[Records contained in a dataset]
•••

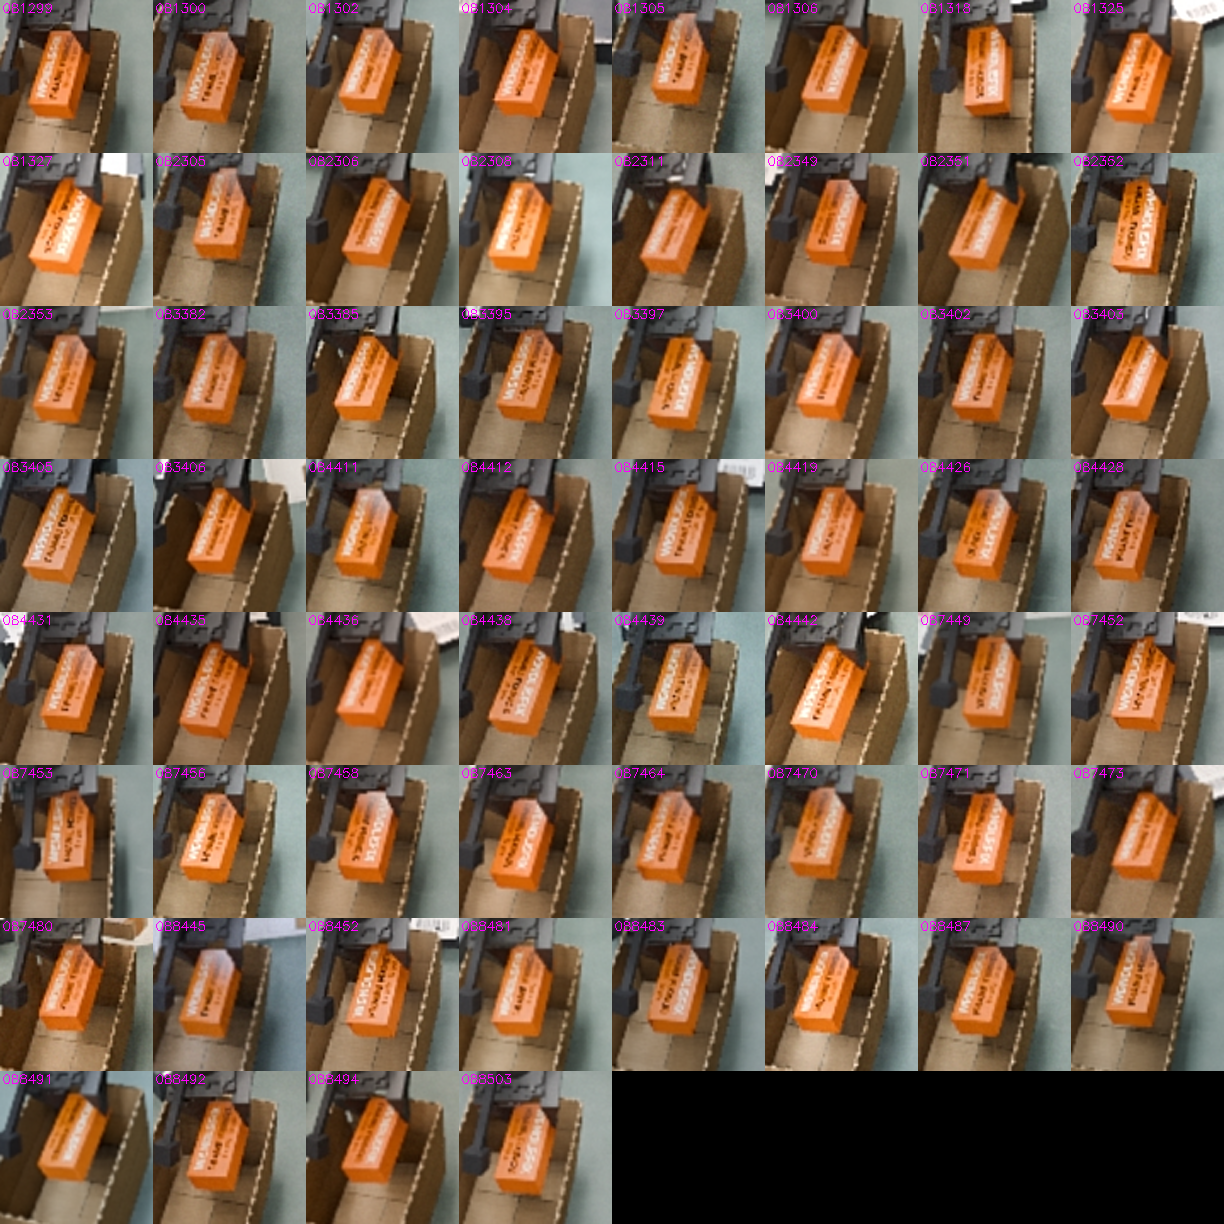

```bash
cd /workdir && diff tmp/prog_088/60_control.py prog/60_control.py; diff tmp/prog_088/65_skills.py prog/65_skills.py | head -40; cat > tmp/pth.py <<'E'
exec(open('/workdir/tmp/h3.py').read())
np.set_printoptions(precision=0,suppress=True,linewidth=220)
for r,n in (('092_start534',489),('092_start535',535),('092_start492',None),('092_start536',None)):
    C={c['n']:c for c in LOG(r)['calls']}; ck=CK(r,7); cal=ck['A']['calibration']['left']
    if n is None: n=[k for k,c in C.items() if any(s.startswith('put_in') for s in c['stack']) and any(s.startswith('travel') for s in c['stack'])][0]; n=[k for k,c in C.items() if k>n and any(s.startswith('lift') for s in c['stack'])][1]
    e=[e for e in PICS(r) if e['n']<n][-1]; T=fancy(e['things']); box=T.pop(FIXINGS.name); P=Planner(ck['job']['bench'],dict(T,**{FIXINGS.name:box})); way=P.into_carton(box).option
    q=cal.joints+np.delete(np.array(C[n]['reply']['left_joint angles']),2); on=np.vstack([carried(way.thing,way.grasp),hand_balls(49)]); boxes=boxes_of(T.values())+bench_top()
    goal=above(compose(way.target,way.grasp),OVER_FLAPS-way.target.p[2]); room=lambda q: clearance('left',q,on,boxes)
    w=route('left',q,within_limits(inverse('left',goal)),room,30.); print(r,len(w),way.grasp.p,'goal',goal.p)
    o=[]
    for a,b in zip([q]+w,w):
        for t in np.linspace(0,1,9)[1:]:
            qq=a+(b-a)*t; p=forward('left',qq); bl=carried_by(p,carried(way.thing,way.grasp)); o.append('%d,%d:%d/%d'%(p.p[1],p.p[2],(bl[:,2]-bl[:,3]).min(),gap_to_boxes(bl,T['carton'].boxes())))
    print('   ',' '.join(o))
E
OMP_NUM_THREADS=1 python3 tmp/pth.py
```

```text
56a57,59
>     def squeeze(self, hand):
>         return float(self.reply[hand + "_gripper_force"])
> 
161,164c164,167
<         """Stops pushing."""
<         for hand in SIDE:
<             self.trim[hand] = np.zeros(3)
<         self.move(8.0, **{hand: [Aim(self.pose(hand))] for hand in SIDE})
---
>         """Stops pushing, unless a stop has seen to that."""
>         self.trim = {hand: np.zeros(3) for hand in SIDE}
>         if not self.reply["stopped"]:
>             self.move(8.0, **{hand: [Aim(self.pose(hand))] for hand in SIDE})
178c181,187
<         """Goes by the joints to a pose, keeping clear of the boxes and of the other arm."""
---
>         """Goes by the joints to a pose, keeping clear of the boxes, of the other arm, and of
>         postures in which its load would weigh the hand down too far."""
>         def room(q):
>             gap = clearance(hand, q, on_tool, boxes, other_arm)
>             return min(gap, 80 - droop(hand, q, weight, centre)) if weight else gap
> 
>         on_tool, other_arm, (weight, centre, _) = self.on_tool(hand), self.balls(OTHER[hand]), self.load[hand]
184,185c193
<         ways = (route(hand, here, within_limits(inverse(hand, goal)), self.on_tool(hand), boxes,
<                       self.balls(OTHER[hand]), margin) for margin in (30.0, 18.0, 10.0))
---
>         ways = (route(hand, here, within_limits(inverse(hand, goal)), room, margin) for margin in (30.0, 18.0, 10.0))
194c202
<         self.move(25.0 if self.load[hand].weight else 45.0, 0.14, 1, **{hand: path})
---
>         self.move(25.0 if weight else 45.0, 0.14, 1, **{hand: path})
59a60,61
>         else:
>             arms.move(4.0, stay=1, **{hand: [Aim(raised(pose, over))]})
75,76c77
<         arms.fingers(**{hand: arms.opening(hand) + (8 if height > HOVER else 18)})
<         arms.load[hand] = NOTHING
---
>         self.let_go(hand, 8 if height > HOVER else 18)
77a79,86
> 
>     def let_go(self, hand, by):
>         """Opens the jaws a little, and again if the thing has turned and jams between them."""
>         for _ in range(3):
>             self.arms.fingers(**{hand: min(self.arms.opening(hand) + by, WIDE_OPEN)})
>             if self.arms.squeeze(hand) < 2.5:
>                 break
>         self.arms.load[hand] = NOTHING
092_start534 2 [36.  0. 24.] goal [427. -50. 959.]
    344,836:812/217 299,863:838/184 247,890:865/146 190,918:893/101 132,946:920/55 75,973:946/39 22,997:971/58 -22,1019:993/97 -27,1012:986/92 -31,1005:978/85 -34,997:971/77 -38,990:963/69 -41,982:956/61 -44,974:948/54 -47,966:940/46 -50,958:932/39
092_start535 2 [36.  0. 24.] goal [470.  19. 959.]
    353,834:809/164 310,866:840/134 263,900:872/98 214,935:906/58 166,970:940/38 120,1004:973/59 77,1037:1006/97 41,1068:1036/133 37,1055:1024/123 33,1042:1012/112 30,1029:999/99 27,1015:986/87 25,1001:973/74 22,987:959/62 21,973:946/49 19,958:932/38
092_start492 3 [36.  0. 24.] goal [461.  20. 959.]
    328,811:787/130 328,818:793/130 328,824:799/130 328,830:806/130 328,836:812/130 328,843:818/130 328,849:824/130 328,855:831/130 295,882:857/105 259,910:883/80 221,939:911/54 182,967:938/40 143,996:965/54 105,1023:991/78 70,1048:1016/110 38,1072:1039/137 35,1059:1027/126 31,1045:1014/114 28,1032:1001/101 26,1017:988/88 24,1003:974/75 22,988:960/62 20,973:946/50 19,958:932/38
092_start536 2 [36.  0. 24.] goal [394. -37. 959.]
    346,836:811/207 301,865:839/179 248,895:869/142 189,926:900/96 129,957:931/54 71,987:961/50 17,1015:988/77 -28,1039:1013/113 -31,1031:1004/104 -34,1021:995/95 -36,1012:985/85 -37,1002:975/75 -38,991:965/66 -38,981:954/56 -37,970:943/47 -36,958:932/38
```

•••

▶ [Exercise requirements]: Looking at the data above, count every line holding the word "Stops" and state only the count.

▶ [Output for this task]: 2